Chung’s dragon eyes widened, a fear taking hold. “What turned? What was it, Gavreck?" Chung saw the sadness in his partner, being very unlike his old self. But the message was crystal: that his time would end.

Death loomed in the hut’s shadows as tears welled. “A dark force,” Gavreck choked. “A cruel will bides its time — its triumph.” He coughed, weak. “Long past, I wrought a grievous wrong. I found you after I scarred this land, seeking hands for my halls. A sorrow I could not mend.”
The dragon leaned closer, scales brushing his face furs. “I forgive you, friend. But, please, tell me what happened.” The island’s unease had always gnawed away.

Gavreck’s eyes glazed. “A voice… in my heart. I heeded it overmuch. It drew me from my father’s limbo. I crushed their songs, their words, without blade… loosed power upon earth. Too late now. I bade only you enter our halls, for I knew.”

Chung’s claws arched, trembling his resolve. He’d heard whispers of a local deity, a stone-worshipped spirit, but never tied it to this man's conquest.
 
“What power?!” he asked, voice cracking.

“I dare not...” Gavreck strained, sidling, trying with all his might. “...F—Froggou. It called itself... "
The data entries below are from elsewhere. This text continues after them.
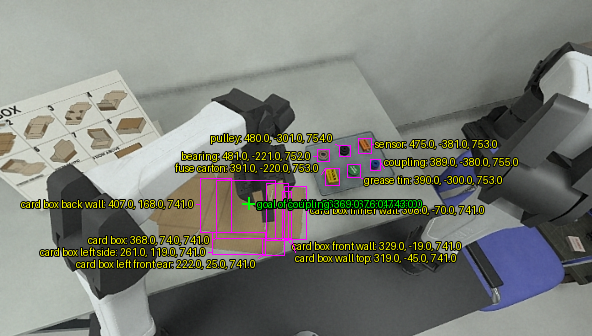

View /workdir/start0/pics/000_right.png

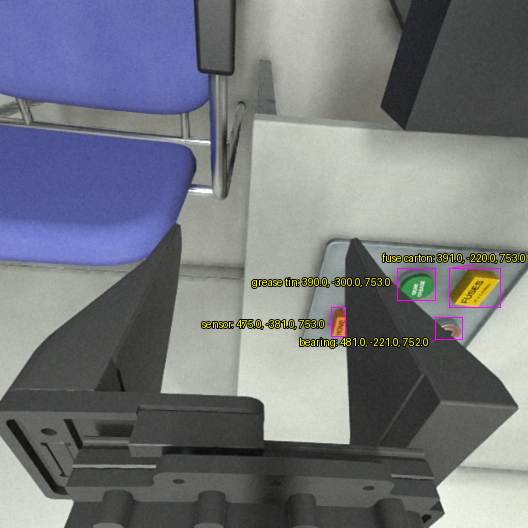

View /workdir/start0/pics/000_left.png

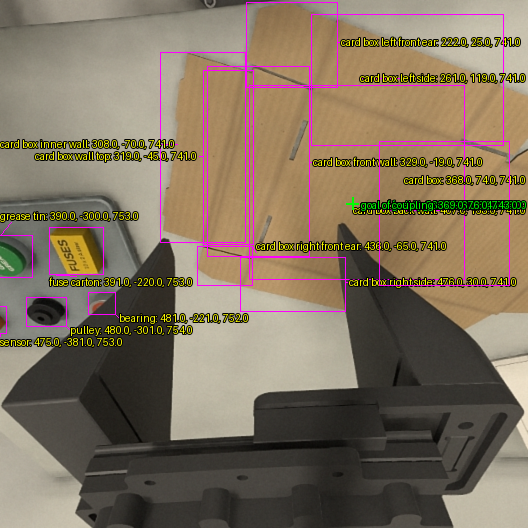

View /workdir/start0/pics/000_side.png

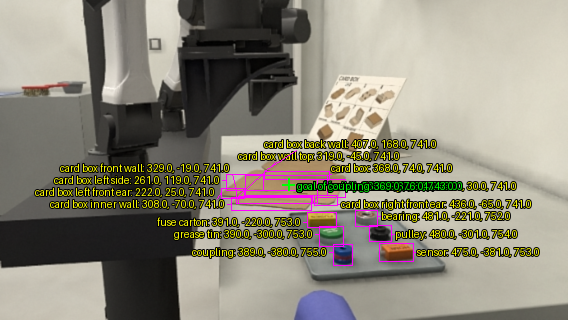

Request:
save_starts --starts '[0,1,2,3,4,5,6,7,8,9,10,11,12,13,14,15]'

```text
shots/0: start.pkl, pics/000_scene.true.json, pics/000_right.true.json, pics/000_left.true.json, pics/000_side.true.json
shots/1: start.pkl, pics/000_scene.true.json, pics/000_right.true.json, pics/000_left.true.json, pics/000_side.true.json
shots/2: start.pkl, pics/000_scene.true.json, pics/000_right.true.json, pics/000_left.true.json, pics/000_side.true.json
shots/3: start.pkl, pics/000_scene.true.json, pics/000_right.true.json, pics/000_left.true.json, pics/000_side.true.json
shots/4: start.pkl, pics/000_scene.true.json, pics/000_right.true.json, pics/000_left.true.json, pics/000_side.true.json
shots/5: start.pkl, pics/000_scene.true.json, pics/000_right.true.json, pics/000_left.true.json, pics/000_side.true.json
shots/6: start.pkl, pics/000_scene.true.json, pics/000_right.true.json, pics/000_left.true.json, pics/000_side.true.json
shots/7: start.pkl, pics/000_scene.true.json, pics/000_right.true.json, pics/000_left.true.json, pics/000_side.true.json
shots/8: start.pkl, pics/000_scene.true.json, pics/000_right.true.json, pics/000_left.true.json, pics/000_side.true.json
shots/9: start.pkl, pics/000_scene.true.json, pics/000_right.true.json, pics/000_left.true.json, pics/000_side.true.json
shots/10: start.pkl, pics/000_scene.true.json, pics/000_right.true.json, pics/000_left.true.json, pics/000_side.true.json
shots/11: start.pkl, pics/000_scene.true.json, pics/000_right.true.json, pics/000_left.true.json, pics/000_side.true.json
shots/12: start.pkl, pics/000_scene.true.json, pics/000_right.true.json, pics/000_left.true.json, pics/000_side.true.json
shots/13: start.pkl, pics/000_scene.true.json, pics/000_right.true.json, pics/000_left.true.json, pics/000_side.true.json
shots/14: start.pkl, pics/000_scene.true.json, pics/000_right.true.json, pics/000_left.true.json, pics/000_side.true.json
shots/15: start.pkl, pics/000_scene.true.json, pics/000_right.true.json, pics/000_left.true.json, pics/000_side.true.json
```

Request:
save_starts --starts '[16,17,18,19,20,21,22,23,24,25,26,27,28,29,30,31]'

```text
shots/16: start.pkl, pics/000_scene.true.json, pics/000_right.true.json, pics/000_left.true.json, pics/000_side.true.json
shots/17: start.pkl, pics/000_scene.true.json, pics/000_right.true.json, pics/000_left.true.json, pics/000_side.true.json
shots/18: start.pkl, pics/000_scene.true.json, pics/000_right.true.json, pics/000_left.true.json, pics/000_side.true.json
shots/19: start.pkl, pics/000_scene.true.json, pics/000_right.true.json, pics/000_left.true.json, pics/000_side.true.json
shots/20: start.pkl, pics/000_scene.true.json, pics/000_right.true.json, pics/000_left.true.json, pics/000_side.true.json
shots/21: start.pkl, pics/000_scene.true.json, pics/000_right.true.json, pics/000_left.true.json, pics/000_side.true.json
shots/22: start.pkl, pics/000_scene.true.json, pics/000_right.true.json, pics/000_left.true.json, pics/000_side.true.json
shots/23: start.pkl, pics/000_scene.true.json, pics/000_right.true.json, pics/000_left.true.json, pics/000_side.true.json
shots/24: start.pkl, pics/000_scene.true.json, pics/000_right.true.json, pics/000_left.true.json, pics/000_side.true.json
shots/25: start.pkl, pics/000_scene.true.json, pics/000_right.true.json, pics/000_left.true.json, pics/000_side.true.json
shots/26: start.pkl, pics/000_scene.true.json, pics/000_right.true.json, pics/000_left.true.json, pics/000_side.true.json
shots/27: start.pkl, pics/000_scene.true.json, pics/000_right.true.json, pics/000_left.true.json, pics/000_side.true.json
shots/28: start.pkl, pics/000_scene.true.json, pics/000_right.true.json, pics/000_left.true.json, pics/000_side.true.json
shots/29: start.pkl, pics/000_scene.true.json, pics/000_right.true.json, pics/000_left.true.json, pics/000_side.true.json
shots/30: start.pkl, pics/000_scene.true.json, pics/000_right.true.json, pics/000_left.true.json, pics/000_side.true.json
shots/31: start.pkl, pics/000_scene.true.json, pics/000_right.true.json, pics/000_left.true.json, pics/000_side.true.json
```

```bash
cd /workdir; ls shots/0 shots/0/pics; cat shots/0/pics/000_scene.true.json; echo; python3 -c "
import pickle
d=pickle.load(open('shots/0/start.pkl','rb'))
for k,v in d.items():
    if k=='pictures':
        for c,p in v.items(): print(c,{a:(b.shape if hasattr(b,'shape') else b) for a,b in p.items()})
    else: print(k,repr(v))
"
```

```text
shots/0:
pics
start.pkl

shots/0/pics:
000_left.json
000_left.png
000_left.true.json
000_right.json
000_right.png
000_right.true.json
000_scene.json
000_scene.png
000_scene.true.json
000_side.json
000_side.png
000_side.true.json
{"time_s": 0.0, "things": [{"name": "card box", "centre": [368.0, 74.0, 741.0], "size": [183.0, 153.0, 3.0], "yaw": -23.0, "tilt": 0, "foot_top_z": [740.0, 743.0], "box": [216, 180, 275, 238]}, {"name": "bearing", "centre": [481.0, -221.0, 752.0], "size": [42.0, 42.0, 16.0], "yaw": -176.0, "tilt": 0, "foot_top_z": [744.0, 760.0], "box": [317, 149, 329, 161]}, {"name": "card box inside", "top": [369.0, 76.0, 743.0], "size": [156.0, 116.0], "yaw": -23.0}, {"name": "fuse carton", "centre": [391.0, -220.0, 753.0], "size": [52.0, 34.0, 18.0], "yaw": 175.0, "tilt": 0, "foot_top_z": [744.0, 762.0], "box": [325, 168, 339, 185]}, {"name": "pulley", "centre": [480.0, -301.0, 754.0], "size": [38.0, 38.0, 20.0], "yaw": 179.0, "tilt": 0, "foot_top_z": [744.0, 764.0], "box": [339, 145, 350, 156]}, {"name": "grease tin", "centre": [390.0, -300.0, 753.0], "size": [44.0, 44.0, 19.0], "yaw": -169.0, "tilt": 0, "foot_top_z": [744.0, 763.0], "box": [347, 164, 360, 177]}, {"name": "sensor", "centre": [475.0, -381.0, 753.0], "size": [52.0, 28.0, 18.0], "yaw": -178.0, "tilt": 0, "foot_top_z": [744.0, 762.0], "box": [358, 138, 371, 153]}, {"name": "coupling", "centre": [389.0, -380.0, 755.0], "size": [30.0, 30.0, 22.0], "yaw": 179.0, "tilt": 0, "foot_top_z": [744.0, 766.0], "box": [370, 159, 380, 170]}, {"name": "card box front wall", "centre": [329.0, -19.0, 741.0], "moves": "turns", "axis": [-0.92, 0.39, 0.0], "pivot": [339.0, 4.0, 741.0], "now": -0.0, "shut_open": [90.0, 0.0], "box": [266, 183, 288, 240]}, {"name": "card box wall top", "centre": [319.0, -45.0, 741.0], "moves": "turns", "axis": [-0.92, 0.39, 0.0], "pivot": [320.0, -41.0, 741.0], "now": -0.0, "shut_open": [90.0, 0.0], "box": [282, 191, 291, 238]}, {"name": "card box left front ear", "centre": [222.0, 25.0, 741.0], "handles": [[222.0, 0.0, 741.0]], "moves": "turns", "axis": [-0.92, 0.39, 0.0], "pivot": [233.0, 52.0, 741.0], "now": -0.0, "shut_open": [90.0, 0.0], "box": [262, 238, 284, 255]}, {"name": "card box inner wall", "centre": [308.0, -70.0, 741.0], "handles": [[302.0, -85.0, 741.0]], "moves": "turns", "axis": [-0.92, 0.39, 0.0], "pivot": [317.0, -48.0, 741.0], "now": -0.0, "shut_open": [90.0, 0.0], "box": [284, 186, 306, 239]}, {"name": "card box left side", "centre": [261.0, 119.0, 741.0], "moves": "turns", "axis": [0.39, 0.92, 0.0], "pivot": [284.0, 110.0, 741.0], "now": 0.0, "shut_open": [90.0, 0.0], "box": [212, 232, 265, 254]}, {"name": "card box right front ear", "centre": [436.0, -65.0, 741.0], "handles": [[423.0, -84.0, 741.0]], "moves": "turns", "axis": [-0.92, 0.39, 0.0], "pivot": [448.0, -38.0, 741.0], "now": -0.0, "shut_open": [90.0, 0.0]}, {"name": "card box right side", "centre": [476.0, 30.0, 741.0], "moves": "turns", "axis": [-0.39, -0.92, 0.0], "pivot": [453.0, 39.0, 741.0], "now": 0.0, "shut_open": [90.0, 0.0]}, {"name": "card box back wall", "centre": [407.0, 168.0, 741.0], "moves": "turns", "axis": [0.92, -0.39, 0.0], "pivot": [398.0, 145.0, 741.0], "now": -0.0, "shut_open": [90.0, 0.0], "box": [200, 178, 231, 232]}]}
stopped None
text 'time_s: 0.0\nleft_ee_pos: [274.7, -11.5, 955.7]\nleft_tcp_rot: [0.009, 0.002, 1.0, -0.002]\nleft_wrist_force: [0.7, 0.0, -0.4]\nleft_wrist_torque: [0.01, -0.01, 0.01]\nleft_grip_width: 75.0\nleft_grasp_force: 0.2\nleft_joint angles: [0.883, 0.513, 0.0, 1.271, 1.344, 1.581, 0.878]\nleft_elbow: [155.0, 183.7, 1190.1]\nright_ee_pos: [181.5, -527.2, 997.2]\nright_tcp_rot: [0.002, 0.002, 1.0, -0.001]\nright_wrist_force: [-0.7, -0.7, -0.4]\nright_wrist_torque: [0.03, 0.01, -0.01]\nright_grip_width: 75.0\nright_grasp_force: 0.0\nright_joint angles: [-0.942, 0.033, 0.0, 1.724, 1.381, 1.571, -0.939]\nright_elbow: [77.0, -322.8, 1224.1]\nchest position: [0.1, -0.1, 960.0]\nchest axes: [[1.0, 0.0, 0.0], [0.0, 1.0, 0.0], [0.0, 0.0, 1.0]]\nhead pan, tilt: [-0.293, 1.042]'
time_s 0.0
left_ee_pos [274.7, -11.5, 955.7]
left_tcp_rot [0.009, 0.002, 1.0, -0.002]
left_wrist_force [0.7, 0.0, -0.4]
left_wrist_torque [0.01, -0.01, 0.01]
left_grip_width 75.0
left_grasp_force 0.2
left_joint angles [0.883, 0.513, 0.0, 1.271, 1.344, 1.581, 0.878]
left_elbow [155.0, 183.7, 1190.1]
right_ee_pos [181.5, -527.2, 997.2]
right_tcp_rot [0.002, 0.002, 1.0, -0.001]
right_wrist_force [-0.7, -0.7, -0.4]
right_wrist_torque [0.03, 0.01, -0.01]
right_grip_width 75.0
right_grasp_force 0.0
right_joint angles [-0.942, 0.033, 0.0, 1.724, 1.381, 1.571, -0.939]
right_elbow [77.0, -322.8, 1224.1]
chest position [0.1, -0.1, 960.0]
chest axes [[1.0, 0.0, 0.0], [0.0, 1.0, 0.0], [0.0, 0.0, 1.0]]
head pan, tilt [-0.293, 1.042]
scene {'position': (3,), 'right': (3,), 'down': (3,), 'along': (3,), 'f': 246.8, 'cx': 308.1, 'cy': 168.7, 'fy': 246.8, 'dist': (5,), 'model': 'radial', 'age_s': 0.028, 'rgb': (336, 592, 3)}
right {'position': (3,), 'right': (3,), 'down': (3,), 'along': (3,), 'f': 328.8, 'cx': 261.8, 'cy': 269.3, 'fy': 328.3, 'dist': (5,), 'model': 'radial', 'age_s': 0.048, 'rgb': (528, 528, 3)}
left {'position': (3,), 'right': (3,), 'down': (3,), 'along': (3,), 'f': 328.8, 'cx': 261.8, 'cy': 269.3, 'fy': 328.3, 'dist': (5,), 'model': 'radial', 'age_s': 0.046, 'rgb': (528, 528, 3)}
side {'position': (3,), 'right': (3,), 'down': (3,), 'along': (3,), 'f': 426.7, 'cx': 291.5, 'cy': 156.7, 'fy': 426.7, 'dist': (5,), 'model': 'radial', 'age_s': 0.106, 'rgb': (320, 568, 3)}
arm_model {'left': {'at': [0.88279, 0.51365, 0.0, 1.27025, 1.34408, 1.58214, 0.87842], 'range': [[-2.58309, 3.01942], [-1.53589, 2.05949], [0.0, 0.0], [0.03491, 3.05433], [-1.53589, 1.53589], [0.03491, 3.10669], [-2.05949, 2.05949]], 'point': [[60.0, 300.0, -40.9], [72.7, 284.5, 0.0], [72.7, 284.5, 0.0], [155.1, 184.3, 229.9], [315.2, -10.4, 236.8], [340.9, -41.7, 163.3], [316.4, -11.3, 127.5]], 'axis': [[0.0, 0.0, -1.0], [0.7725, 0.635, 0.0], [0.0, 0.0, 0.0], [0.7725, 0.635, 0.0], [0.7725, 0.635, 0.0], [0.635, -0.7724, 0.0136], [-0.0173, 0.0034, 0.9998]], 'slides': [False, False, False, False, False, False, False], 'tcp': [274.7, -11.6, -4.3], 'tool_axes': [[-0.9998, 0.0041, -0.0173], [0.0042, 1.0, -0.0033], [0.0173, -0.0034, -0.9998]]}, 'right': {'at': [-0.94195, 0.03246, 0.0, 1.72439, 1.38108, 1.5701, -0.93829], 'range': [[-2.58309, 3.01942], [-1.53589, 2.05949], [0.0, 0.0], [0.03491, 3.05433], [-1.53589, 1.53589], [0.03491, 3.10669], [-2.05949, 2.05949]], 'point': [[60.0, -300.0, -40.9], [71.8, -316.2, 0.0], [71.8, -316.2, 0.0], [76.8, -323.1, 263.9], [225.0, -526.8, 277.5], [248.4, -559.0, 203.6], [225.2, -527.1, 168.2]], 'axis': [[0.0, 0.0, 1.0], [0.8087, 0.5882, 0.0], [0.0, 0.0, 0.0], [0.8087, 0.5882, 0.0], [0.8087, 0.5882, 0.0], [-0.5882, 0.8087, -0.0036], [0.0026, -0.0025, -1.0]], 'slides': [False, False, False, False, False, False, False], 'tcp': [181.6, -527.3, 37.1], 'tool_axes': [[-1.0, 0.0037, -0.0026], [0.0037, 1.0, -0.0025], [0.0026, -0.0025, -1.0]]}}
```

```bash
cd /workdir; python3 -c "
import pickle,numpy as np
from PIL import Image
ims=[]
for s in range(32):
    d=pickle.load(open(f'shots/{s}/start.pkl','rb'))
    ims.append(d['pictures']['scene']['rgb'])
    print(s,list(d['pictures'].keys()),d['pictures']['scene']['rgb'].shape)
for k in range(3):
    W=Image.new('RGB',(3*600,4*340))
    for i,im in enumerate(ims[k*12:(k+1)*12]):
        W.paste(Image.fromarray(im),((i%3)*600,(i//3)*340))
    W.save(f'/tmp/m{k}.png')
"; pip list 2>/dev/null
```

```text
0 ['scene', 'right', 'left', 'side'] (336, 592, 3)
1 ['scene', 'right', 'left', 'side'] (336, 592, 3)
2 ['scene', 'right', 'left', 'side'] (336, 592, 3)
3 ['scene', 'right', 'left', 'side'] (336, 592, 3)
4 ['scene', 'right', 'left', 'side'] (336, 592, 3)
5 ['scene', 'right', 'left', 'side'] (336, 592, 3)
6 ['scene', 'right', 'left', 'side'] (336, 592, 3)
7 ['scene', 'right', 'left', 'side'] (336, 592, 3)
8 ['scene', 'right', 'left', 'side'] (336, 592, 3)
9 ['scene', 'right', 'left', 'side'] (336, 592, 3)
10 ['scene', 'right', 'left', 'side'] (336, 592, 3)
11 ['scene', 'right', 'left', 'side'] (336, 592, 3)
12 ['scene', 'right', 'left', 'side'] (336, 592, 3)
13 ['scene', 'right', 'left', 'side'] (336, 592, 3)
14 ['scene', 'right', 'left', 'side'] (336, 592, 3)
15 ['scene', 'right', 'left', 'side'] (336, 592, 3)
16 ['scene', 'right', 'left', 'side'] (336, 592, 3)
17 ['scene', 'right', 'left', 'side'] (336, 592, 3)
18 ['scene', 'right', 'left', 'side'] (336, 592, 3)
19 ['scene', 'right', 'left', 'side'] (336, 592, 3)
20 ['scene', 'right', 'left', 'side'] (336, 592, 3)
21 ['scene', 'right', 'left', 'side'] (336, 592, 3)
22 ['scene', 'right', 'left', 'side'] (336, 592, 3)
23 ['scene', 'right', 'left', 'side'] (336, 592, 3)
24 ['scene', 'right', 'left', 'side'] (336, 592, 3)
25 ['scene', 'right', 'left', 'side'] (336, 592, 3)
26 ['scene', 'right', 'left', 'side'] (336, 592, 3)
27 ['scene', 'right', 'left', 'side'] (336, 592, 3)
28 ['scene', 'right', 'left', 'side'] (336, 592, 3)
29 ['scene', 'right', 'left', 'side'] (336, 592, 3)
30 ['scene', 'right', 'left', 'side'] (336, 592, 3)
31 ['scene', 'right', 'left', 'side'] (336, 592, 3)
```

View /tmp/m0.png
"Froggou... " A name of the heavens, the rock to split it: herald of lives lost.

"Please, keep my role a secret, Chung. If not to those of the mud-brick. The Mining Kings must not know why I... was.” His coughs had to be at last gasp.

Chung nodded, heaving. “I swear. But why, Gavreck! It was a voice, you said?”
“I was young, foolish,” Gavreck sputtered. “I craved power. It… gave it to me. Unstoppable. It was I, I was the blade... but it changed the land. That... I see now." His coughs stilled. Chung's eyes pooled, drops trickling his scales.

"I'm sorry, friend... at least I could say, I was happy... to know... you.” His hand trembled, then fell still, friend's eyes blank in the moon glow.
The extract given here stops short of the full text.